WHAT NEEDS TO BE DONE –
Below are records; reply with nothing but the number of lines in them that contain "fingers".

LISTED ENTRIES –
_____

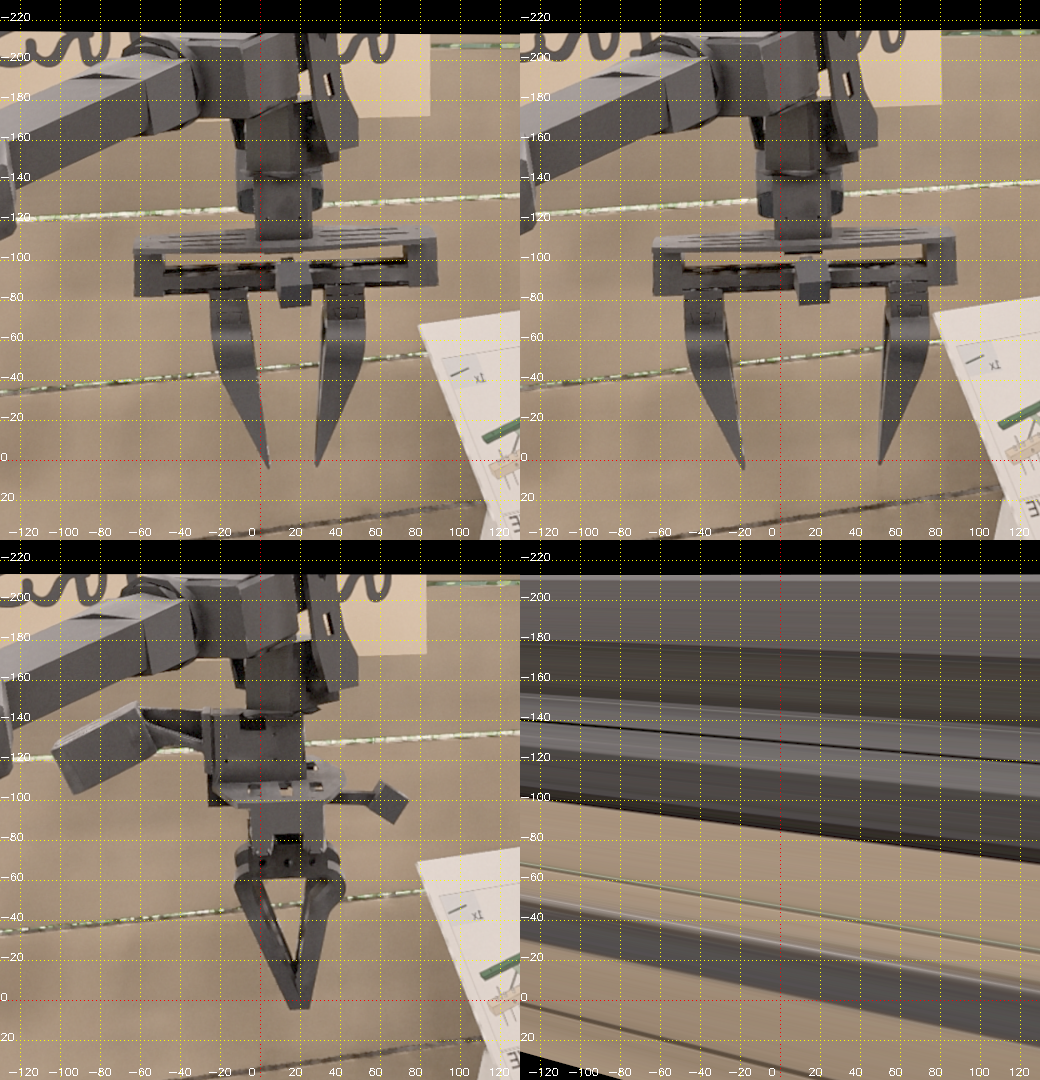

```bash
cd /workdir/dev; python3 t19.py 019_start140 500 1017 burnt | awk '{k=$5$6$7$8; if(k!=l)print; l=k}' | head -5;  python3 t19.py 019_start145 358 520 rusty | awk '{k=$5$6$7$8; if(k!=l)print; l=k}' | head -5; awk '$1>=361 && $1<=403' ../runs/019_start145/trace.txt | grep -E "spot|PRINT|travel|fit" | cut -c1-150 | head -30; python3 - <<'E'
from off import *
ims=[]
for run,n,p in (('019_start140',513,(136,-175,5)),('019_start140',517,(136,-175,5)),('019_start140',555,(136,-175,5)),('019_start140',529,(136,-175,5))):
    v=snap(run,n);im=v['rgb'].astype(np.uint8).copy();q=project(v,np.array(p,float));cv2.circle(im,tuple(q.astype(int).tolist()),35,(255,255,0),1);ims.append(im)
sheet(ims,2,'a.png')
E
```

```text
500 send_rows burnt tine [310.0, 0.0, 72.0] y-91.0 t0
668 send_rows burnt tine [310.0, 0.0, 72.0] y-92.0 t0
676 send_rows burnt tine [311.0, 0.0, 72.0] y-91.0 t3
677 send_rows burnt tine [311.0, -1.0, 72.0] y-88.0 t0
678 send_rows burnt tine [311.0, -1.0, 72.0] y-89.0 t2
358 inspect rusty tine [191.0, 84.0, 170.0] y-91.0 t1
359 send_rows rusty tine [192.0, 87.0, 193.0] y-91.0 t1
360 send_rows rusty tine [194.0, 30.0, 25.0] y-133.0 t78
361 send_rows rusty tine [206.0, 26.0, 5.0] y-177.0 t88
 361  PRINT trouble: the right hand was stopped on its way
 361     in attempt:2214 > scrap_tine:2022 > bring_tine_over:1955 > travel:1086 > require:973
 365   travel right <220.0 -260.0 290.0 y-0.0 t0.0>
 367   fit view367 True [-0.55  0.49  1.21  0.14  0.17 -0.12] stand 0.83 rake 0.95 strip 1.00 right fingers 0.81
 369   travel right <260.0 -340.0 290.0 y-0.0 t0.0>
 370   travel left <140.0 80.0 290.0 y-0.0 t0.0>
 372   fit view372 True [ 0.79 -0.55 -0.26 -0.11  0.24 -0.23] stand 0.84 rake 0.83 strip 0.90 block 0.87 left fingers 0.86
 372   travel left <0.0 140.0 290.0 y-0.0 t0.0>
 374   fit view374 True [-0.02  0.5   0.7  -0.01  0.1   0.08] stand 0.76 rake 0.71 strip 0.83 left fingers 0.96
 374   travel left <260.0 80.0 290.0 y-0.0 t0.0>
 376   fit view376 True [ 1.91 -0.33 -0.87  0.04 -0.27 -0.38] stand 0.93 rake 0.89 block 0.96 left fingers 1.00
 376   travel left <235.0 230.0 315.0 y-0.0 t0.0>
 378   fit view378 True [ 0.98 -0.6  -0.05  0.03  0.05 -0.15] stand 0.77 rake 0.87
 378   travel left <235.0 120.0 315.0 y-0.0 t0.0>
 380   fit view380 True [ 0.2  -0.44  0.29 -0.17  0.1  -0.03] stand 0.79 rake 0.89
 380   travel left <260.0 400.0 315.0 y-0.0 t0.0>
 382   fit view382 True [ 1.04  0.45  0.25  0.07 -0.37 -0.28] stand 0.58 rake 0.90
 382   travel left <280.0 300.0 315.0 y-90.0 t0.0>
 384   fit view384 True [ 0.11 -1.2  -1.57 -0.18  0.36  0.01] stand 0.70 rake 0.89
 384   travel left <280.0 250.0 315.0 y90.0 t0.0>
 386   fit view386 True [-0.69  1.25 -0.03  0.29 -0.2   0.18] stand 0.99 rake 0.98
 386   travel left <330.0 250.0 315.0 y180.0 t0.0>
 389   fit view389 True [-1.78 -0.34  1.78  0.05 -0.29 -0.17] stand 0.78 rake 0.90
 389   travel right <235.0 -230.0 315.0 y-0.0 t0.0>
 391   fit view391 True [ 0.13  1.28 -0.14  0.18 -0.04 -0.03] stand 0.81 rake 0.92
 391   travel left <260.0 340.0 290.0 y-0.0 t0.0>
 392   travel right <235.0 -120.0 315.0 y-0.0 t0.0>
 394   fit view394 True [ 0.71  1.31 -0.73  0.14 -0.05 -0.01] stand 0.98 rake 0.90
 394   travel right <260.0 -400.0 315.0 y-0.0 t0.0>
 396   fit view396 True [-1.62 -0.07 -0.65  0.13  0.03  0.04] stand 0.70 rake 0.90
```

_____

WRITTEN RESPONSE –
4